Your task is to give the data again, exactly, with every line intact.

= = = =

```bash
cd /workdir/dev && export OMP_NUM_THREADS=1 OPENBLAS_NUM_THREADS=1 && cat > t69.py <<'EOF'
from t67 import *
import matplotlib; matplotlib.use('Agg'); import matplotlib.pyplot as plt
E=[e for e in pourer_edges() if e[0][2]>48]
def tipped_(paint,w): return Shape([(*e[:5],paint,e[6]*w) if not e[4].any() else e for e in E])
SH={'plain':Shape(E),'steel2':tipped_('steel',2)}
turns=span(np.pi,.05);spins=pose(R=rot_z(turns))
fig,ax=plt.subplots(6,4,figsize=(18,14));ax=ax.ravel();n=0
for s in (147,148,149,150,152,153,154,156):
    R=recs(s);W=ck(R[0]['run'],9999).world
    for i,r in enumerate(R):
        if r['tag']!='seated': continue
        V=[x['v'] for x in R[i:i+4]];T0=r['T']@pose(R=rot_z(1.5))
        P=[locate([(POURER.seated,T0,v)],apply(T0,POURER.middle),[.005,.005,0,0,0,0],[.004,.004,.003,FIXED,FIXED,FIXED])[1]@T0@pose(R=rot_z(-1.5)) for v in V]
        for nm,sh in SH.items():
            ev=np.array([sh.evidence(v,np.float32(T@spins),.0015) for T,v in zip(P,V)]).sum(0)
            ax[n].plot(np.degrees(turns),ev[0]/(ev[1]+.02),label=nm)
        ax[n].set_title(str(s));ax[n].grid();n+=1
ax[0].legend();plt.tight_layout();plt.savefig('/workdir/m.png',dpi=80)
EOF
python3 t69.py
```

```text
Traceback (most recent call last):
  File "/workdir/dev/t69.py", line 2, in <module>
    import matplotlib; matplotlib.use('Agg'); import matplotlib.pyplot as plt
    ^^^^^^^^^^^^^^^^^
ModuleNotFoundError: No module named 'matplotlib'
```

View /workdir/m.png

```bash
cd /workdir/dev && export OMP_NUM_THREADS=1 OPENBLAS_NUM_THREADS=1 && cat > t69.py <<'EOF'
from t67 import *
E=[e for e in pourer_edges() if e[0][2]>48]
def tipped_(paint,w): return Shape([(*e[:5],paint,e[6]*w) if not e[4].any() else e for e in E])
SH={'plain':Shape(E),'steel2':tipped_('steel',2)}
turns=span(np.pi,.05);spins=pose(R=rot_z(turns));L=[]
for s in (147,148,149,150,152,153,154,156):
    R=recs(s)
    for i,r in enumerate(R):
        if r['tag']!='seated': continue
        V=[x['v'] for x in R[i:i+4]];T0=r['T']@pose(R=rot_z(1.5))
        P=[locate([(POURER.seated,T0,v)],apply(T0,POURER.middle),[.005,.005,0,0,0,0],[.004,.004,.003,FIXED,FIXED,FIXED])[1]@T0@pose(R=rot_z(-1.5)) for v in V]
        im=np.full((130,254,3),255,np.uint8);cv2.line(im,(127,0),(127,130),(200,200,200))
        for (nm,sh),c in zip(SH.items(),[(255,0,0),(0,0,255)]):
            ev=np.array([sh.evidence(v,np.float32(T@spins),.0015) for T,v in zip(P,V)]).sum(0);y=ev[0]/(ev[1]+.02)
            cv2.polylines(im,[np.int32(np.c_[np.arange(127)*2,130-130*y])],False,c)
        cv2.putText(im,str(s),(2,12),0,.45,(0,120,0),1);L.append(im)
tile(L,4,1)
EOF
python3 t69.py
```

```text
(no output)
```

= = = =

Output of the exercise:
```bash
cd /workdir/dev && export OMP_NUM_THREADS=1 OPENBLAS_NUM_THREADS=1 && cat > t69.py <<'EOF'
from t67 import *
import matplotlib; matplotlib.use('Agg'); import matplotlib.pyplot as plt
E=[e for e in pourer_edges() if e[0][2]>48]
def tipped_(paint,w): return Shape([(*e[:5],paint,e[6]*w) if not e[4].any() else e for e in E])
SH={'plain':Shape(E),'steel2':tipped_('steel',2)}
turns=span(np.pi,.05);spins=pose(R=rot_z(turns))
fig,ax=plt.subplots(6,4,figsize=(18,14));ax=ax.ravel();n=0
for s in (147,148,149,150,152,153,154,156):
    R=recs(s);W=ck(R[0]['run'],9999).world
    for i,r in enumerate(R):
        if r['tag']!='seated': continue
        V=[x['v'] for x in R[i:i+4]];T0=r['T']@pose(R=rot_z(1.5))
        P=[locate([(POURER.seated,T0,v)],apply(T0,POURER.middle),[.005,.005,0,0,0,0],[.004,.004,.003,FIXED,FIXED,FIXED])[1]@T0@pose(R=rot_z(-1.5)) for v in V]
        for nm,sh in SH.items():
            ev=np.array([sh.evidence(v,np.float32(T@spins),.0015) for T,v in zip(P,V)]).sum(0)
            ax[n].plot(np.degrees(turns),ev[0]/(ev[1]+.02),label=nm)
        ax[n].set_title(str(s));ax[n].grid();n+=1
ax[0].legend();plt.tight_layout();plt.savefig('/workdir/m.png',dpi=80)
EOF
python3 t69.py
```

```text
Traceback (most recent call last):
  File "/workdir/dev/t69.py", line 2, in <module>
    import matplotlib; matplotlib.use('Agg'); import matplotlib.pyplot as plt
    ^^^^^^^^^^^^^^^^^
ModuleNotFoundError: No module named 'matplotlib'
```

View /workdir/m.png

```bash
cd /workdir/dev && export OMP_NUM_THREADS=1 OPENBLAS_NUM_THREADS=1 && cat > t69.py <<'EOF'
from t67 import *
E=[e for e in pourer_edges() if e[0][2]>48]
def tipped_(paint,w): return Shape([(*e[:5],paint,e[6]*w) if not e[4].any() else e for e in E])
SH={'plain':Shape(E),'steel2':tipped_('steel',2)}
turns=span(np.pi,.05);spins=pose(R=rot_z(turns));L=[]
for s in (147,148,149,150,152,153,154,156):
    R=recs(s)
    for i,r in enumerate(R):
        if r['tag']!='seated': continue
        V=[x['v'] for x in R[i:i+4]];T0=r['T']@pose(R=rot_z(1.5))
        P=[locate([(POURER.seated,T0,v)],apply(T0,POURER.middle),[.005,.005,0,0,0,0],[.004,.004,.003,FIXED,FIXED,FIXED])[1]@T0@pose(R=rot_z(-1.5)) for v in V]
        im=np.full((130,254,3),255,np.uint8);cv2.line(im,(127,0),(127,130),(200,200,200))
        for (nm,sh),c in zip(SH.items(),[(255,0,0),(0,0,255)]):
            ev=np.array([sh.evidence(v,np.float32(T@spins),.0015) for T,v in zip(P,V)]).sum(0);y=ev[0]/(ev[1]+.02)
            cv2.polylines(im,[np.int32(np.c_[np.arange(127)*2,130-130*y])],False,c)
        cv2.putText(im,str(s),(2,12),0,.45,(0,120,0),1);L.append(im)
tile(L,4,1)
EOF
python3 t69.py
```

```text
(no output)
```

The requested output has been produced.